Women live longer than men. According to the National Center for Health Statistics, American women can expect to live to age eighty (80), whereas men can expect to live to age seventy-four (74). Similarly, European women can expect to live to age eighty-one (81), whereas men can expect to live to age seventy-three (73). Living longer means you will need more funds.

Women do not earn as much as men. According to the U.S. Census Bureau, women who work full-time, year-round, on average earned an income that is seventy-six percent (76%) of the income earned by men. In Europe, women on average earned an income that is seventy-three (73%) of the income earned by men. With lower income, a sound retirement plan is essential to your future financial well-being.

Women may leave the workforce temporarily to care for dependent children or elderly parents.

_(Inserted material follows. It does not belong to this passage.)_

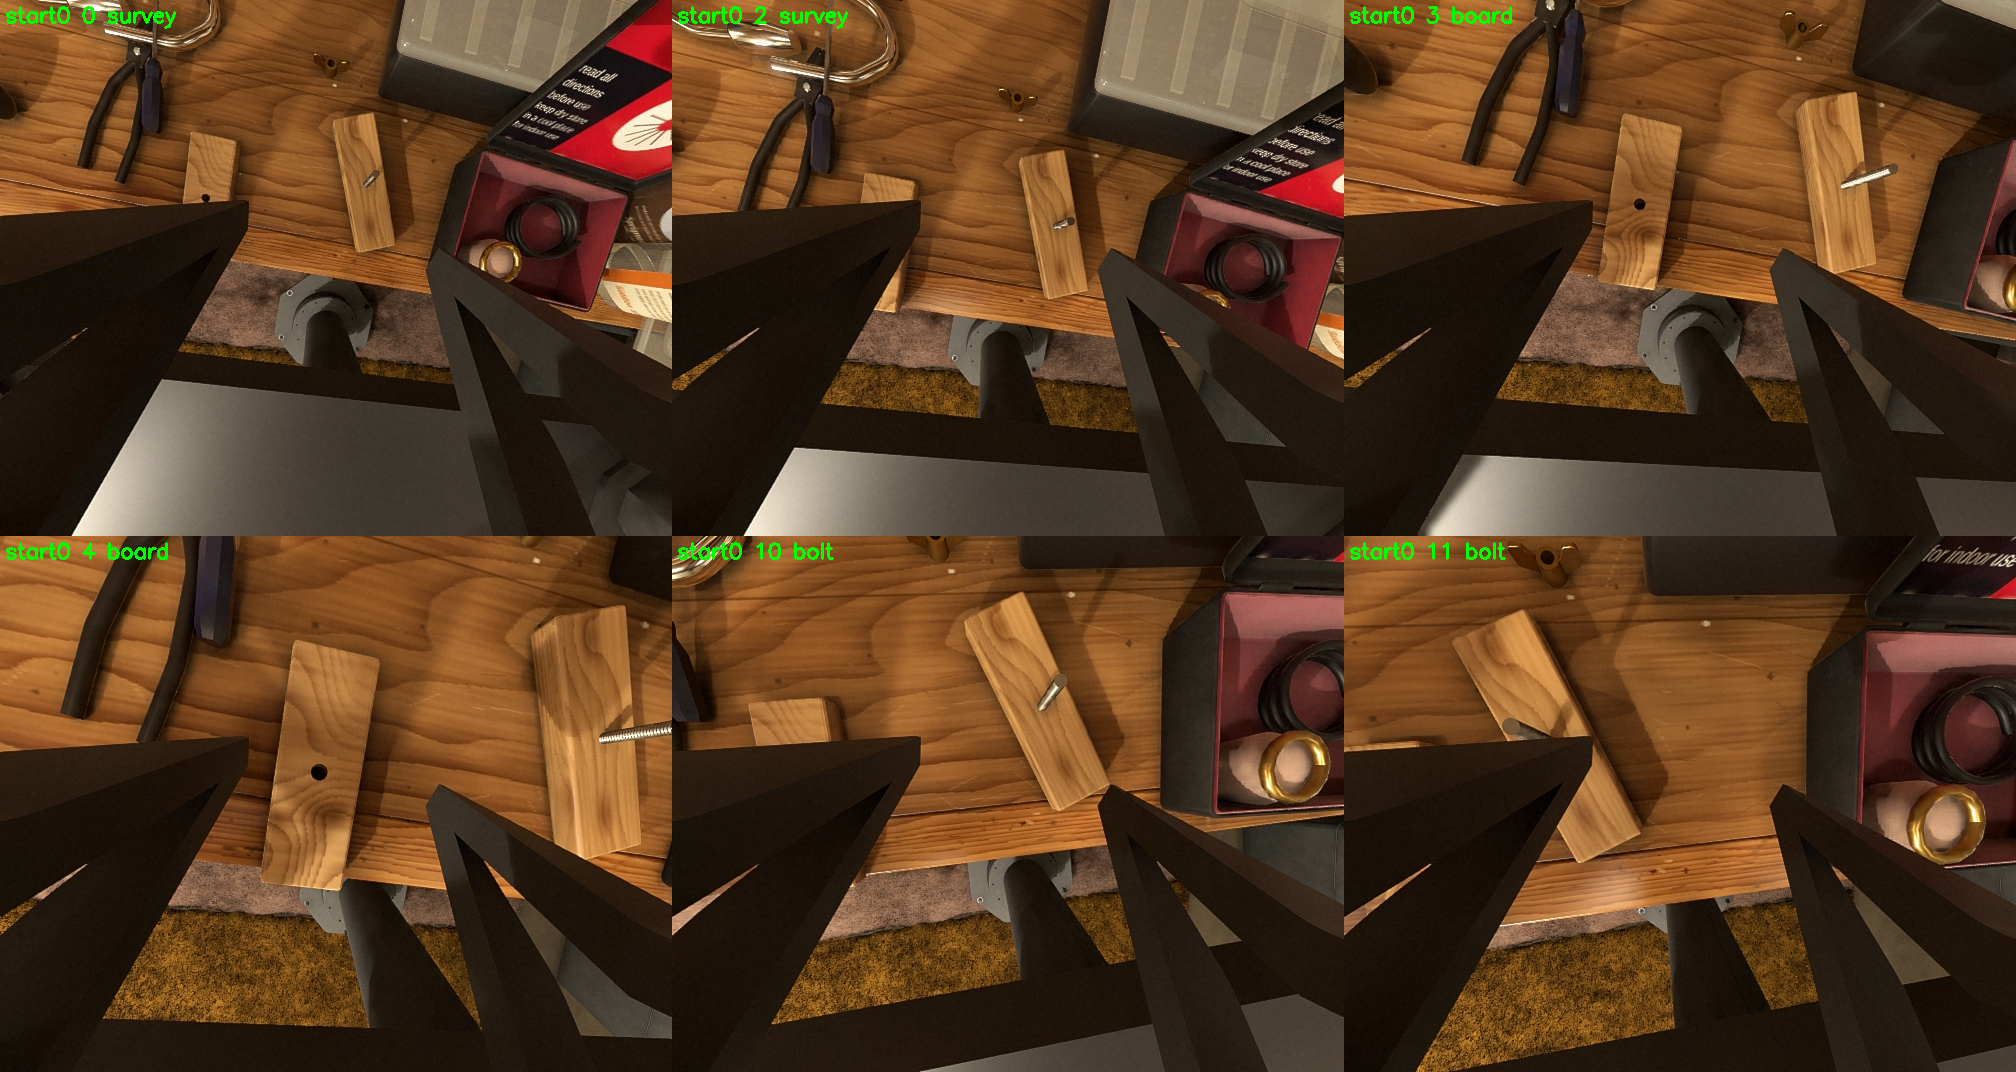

The Department of Labor notes that, in the U.S., more women (75.8%) than men (45.1%) are taking advantage of the Family Medical Leave Act. Fewer years in the workforce can adversely affect your Social Security retirement benefits, pension, and personal retirement savings.

Women are not as likely as men to have a pension. According to the U.S. Bureau of Labor and Statistics, only twenty-nine percent (29%) of women age fifty-five (55) or older receive a pension versus forty-six percent (46%) of men. If you will not receive a pension from your employer, you will need to increase your personal savings for retirement.

Women are more likely than men to be in a nursing home. In the U.S., the population of elderly women in nursing homes is nearly three times that of men, according to the Center for Disease Control. Investigate Long-Term Care insurance as part of a comprehensive financial strategy for your retirement.